Correspondence to: Dr. Yingsong Lin, Department of Public Health, Aichi Medical University School of Medicine, 1-1 Yazakokarimata, Nagakute, 480-1195, Japan. linys@aichi-med-u.ac.jp

Telephone: +81-561-623311 Fax: +81-561-625270

Received: March 4, 2014
Revised: April 18, 2014
Accepted: July 24, 2014
Published online: December 14, 2014

Abstract

AIM: To examine whether diabetes-related genetic variants are associated with pancreatic cancer risk.

METHODS: We genotyped 7 single-nucleotide polymorphisms (SNPs) in PPARG2 (rs1801282), ADIPOQ (rs1501299), ADRB3 (rs4994), KCNQ1 (rs2237895), KCNJ11 (rs5219), TCF7L2 (rs7903146), and CDKAL1 (rs2206734), and examined their associations with pancreatic cancer risk in a multi-institute case-control study including 360 cases and 400 controls in Japan. A self-administered questionnaire was used to collect detailed information on lifestyle factors. Genotyping was performed using Fluidigm SNPtype assays. Unconditional logistic regression methods were used to estimate odds ratios (ORs) and 95% confidence intervals (CIs) for the association between these diabetes-associated variants and pancreatic cancer risk.

RESULTS: With the exception of rs1501299 in the ADIPOQ gene (P = 0.09), no apparent differences in genotype frequencies were observed between cases and controls. Rs1501299 in the ADPIOQ gene was positively associated with pancreatic cancer risk; compared with individuals with the AA genotype, the age- and sex-adjusted OR was 1.79 (95%CI: 0.98-3.25) among those with the AC genotype and 1.86 (95%CI: 1.03-3.38) among those with the CC genotype. The ORs remained similar after additional adjustment for body mass index and cigarette smoking. In contrast, rs2237895 in the KCNQ1 gene was inversely related to pancreatic cancer risk, with a multivariable-adjusted OR of 0.62 (0.37-1.04) among individuals with the CC genotype compared with the AA genotype. No significant associations were noted for other 5 SNPs.

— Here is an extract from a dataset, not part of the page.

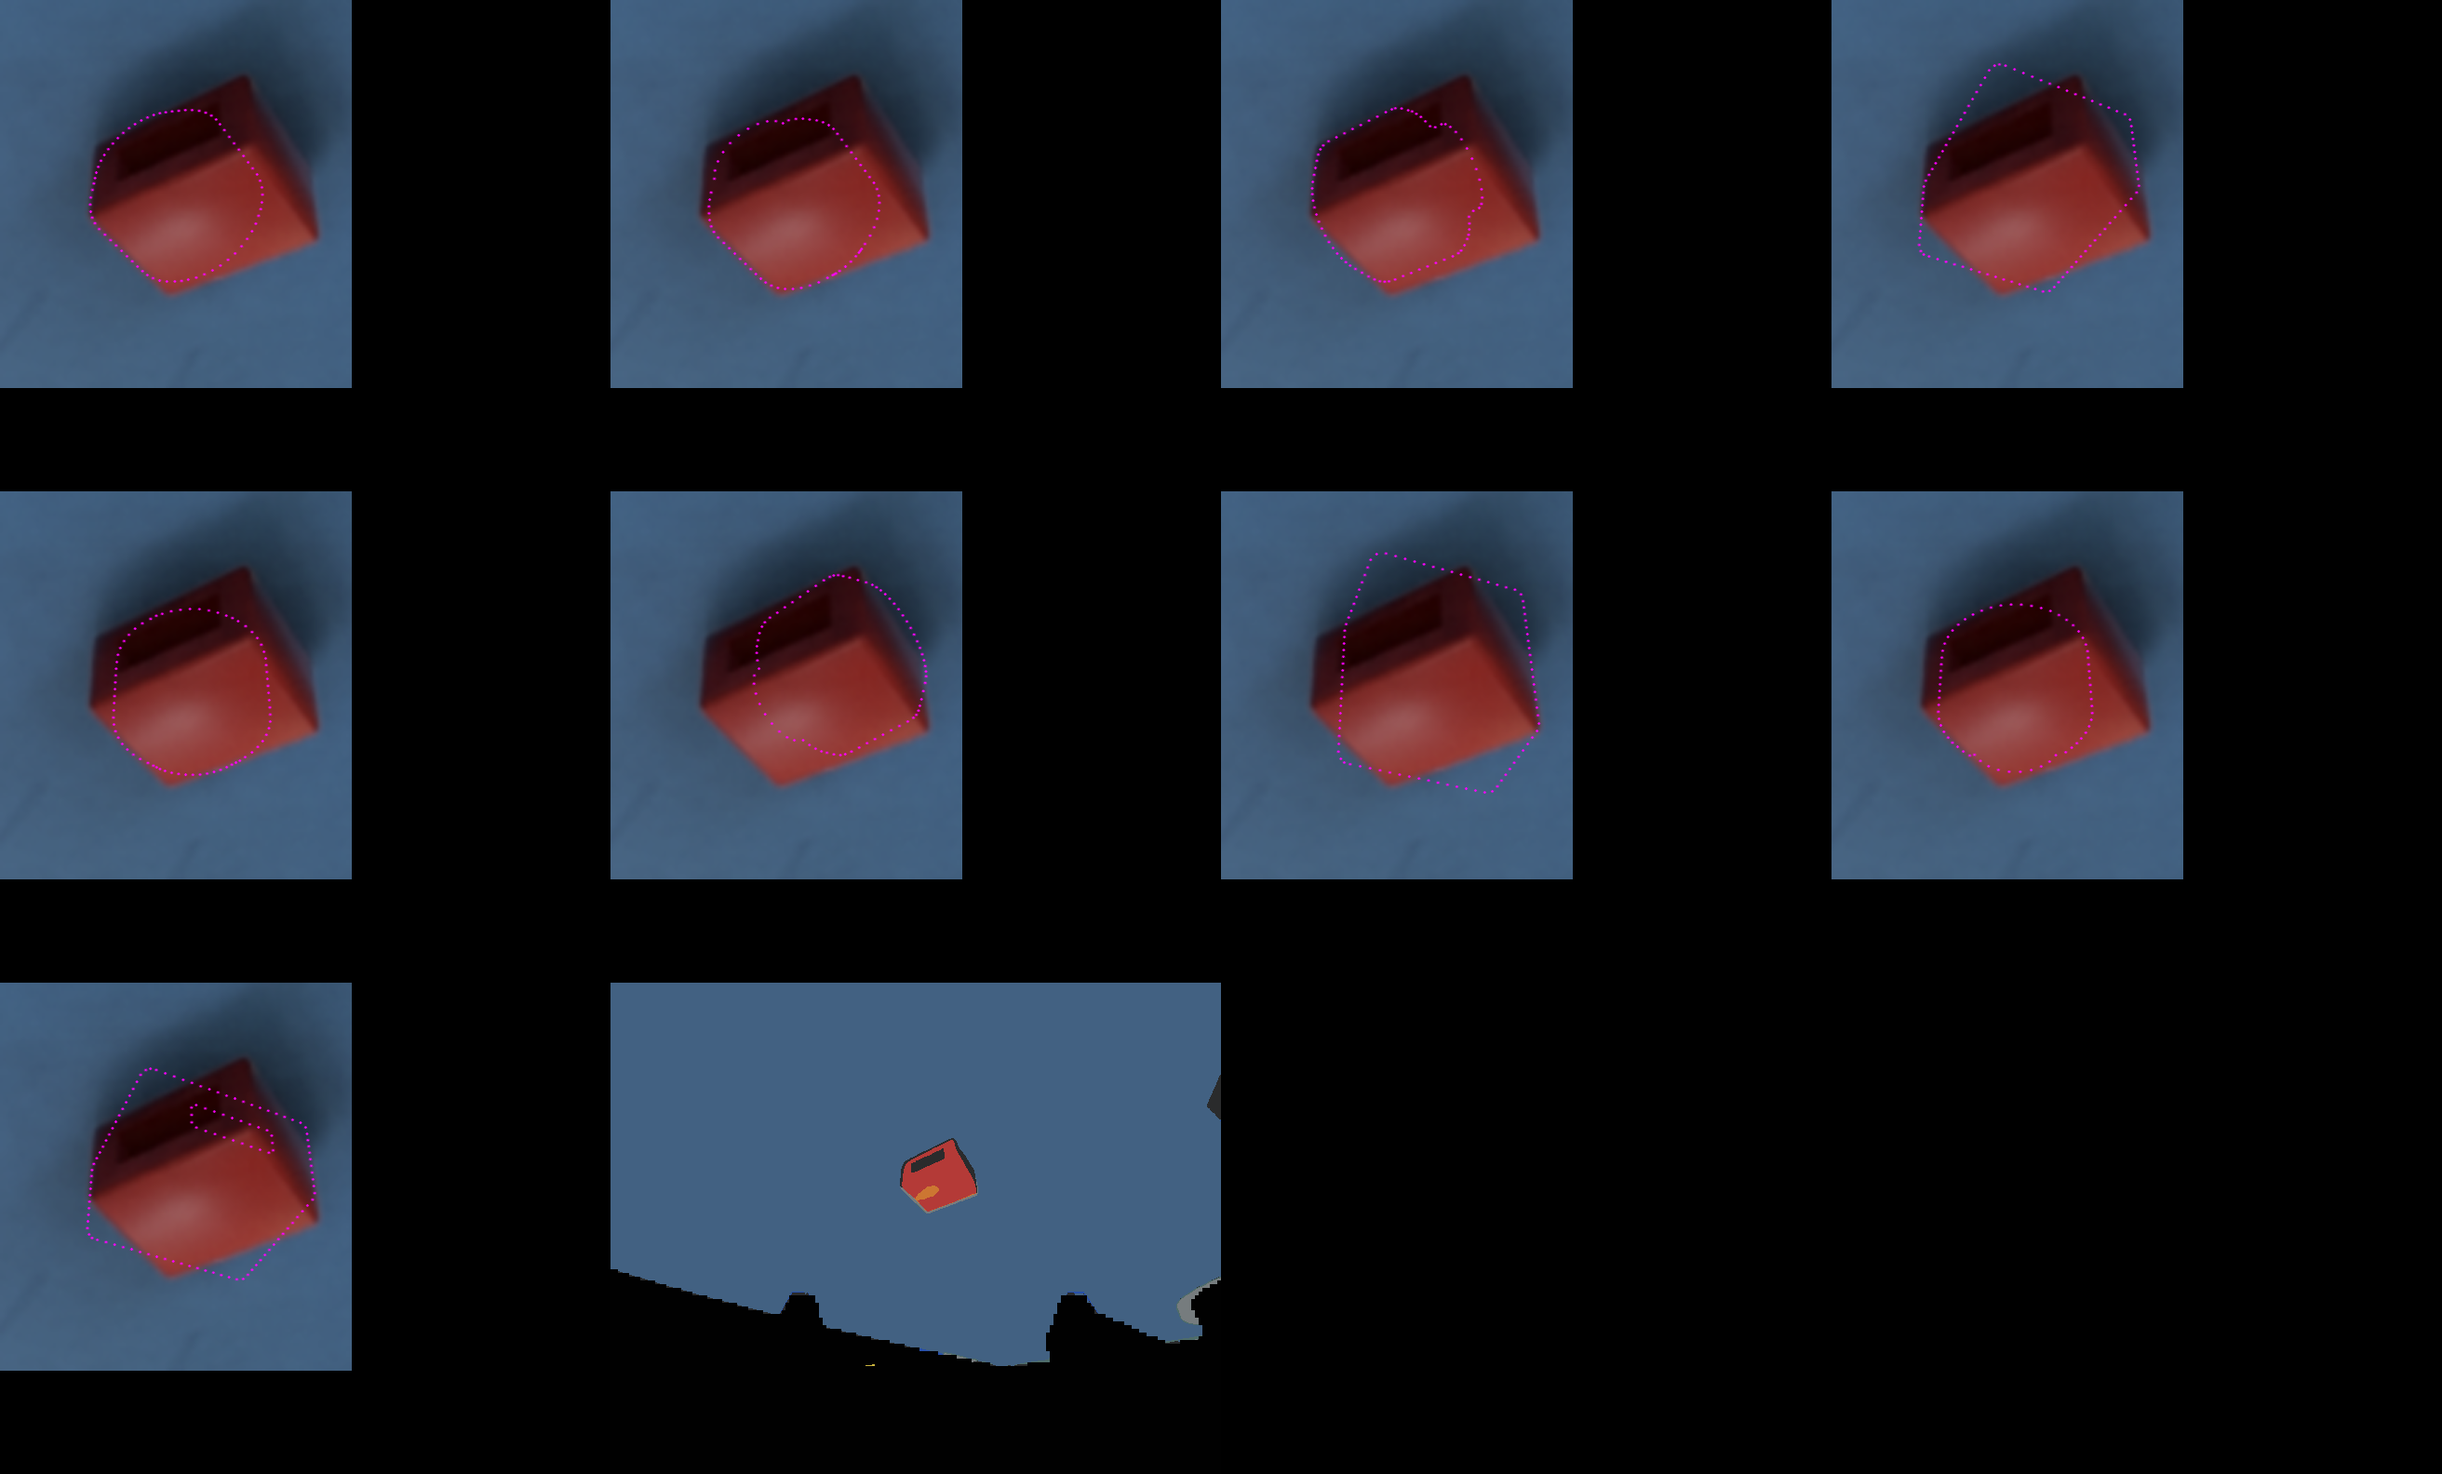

CONCLUSION: Our case-control study indicates that rs1501299 in the ADIPOQ gene may be associated with pancreatic cancer risk. These findings should be replicated in additional studies.

Keywords: Single-nucleotide polymorphisms, Pancreatic cancer, Risk, Case-control study, Odds ratio

Core tip: Although it is likely that a common genetic background predisposes individuals to developing both diabetes and pancreatic cancer, very few molecular epidemiologic studies have addressed this issue. We therefore genotyped 7 diabetes-related genetic variants and found that rs1501299 in the ADIPOQ gene may be associated with pancreatic cancer risk. The role of adiponectin variants needs further study.